Even new arrivals to the planet demonstrate this. By six months of age, babies show empathy for those who have been treated unfairly. Concern for others starts on day one. When hearing recorded cries, one-day old newborns are more likely to cry when hearing a recording of another baby crying than their own cries. Newborns also show more intense and longer-lasting distress when listening to others’ cries. This effect doesn’t diminish. Studies show babies continue to react with distress to other’s cries at one, three, six, and nine months.
As children show us, this is quite naturally who we are. Kindness is the way our species evolved. According to anthropologist Douglas Fry, author of Beyond War: The Human Potential for Peace, for 98 percent of our human existence on earth we lived in small nomadic bands that did not make war, thriving precisely because our kind relied on cooperation and collaboration. The oldest and most longstanding child-rearing practices still support this way of being.
Historian Rutger Bregman, author of Humankind: A Hopeful History, says in a recent interview, “If I say most people are pretty decent that may sound nice and warm but actually it’s really radical and subversive and that’s why, all throughout history, those who have advocated a more hopeful view of human nature – often the anarchists – have been persecuted.”

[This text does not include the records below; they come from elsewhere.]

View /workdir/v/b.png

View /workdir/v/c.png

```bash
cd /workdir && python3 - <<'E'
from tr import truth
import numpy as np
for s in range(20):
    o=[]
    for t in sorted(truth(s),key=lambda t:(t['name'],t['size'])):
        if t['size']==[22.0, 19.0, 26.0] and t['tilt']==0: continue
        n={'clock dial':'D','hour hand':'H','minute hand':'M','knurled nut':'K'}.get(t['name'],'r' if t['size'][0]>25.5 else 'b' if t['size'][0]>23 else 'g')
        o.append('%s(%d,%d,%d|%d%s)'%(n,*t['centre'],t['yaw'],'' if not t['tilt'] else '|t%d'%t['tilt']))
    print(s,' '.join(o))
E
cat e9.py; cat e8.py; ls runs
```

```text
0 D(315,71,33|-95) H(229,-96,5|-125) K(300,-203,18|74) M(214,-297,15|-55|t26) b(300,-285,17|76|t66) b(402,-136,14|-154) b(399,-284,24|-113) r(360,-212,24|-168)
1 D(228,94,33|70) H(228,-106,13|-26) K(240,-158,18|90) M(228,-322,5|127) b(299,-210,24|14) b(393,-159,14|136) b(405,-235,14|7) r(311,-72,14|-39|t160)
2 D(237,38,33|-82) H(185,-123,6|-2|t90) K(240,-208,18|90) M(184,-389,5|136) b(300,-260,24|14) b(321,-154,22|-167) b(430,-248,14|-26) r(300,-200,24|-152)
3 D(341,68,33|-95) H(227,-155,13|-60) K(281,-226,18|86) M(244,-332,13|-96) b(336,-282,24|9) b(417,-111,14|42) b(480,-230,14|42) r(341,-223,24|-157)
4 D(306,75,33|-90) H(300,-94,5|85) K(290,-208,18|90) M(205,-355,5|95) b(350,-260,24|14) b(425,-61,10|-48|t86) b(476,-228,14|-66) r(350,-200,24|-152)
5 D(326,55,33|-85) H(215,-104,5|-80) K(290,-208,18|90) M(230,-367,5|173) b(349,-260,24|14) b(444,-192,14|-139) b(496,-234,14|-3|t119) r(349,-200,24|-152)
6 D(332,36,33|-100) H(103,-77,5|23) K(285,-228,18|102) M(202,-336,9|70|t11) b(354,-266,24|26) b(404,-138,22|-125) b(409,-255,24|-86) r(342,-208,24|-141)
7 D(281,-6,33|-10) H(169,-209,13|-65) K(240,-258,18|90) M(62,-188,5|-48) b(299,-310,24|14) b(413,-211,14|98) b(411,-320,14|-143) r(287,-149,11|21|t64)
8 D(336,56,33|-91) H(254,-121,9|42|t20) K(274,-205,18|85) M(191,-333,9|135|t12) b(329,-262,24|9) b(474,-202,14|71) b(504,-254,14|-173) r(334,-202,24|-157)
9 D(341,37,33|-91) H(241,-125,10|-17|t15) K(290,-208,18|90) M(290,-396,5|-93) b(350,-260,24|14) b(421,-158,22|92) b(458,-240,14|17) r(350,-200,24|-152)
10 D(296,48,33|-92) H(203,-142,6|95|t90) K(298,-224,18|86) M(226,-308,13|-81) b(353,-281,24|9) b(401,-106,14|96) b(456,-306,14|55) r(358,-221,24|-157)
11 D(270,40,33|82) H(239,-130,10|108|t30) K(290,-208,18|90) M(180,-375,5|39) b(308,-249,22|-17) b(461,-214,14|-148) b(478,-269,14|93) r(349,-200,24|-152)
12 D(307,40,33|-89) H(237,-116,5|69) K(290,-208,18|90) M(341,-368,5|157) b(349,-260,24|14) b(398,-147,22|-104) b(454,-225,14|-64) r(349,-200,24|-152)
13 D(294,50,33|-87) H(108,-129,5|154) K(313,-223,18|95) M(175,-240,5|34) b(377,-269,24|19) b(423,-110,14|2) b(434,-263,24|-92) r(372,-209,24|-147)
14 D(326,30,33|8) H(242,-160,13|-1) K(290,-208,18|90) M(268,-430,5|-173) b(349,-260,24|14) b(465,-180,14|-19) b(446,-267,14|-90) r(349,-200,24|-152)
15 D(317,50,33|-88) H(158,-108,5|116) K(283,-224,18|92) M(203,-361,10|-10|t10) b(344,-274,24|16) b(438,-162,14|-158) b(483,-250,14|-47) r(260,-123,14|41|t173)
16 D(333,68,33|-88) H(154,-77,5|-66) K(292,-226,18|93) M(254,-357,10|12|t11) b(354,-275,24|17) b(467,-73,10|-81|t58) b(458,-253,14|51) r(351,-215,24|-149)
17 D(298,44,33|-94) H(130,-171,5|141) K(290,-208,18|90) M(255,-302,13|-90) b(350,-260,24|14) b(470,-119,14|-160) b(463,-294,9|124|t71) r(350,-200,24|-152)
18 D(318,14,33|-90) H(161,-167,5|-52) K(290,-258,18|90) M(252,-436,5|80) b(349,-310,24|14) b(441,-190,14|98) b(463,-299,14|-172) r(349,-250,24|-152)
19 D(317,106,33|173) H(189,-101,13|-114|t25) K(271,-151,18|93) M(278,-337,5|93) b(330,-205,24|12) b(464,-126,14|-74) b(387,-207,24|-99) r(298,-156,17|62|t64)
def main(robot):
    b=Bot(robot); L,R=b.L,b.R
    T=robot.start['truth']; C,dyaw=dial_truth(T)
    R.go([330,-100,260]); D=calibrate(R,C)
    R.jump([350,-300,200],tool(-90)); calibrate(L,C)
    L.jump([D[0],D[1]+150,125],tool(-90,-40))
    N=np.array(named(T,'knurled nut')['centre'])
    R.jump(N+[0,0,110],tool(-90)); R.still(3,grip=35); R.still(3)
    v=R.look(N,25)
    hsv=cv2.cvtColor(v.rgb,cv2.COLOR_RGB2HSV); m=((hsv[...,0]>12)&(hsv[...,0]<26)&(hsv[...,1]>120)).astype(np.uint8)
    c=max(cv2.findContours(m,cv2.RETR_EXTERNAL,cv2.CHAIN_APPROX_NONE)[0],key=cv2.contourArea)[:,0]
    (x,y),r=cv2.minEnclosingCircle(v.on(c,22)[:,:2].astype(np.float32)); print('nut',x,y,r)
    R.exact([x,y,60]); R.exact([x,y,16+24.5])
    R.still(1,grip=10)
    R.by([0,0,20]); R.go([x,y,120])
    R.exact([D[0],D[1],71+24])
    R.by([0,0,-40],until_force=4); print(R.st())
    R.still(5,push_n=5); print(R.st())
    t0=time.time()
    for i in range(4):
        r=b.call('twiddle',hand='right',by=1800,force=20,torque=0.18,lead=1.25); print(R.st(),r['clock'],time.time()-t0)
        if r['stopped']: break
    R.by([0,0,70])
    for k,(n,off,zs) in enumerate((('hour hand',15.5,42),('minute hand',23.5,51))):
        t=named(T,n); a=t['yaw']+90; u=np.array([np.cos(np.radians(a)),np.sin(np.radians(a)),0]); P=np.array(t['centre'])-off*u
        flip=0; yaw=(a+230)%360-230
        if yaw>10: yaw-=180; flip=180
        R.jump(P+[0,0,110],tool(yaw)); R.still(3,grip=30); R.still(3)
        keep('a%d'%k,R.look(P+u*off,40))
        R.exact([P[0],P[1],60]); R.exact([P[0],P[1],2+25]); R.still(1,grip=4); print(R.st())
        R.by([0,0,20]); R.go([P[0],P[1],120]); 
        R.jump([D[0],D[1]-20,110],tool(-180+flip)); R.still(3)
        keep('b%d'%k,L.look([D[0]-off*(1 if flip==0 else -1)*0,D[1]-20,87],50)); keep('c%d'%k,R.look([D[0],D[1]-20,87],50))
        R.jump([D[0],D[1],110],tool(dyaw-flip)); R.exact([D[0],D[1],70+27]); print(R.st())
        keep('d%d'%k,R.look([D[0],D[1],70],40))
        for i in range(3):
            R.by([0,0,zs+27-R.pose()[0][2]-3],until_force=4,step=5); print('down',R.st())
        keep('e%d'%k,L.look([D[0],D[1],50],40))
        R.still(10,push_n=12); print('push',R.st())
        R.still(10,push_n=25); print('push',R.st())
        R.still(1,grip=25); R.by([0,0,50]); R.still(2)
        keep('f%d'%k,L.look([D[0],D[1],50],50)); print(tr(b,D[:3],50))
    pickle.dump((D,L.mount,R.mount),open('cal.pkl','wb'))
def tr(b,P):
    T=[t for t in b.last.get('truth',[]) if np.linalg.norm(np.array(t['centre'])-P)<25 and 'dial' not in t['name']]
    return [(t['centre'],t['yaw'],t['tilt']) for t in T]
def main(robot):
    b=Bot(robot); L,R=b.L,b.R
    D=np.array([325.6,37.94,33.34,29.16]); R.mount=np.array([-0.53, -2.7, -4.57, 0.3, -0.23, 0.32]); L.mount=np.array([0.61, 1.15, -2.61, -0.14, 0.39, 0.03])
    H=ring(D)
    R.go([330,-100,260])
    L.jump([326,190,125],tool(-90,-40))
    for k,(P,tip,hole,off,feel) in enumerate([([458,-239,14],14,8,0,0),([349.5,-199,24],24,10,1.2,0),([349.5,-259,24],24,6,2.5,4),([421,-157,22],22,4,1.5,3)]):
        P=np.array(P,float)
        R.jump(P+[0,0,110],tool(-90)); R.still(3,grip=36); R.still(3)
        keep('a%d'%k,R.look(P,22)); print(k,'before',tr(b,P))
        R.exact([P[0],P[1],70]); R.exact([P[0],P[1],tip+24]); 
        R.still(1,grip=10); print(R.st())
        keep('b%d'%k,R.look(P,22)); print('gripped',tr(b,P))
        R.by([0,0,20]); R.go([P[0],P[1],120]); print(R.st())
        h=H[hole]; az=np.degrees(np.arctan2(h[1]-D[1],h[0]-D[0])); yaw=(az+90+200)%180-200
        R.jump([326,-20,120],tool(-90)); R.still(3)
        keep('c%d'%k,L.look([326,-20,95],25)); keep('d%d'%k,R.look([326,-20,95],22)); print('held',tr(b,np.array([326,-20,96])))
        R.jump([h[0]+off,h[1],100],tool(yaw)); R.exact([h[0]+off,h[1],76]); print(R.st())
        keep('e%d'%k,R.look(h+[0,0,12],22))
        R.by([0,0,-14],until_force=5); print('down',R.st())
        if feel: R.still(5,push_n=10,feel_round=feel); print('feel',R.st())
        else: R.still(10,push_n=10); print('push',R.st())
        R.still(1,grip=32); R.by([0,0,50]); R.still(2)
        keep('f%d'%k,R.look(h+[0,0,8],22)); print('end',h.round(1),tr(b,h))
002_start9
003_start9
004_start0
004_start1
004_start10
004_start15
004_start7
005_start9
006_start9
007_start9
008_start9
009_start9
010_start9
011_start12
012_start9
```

Greed, and violence are not “human nature.” We flourish best with gentle nurturance and ongoing cooperation. Even our bodies are cued for compassion. In fact, research tells us our bodies pump out oxytocin when we’re stressed. Normally we think of it as a love hormone. It is. It prompts us to connect with and support one another. As we reach out, our bodies react with more oxytocin, helping us recover while strengthening relationships.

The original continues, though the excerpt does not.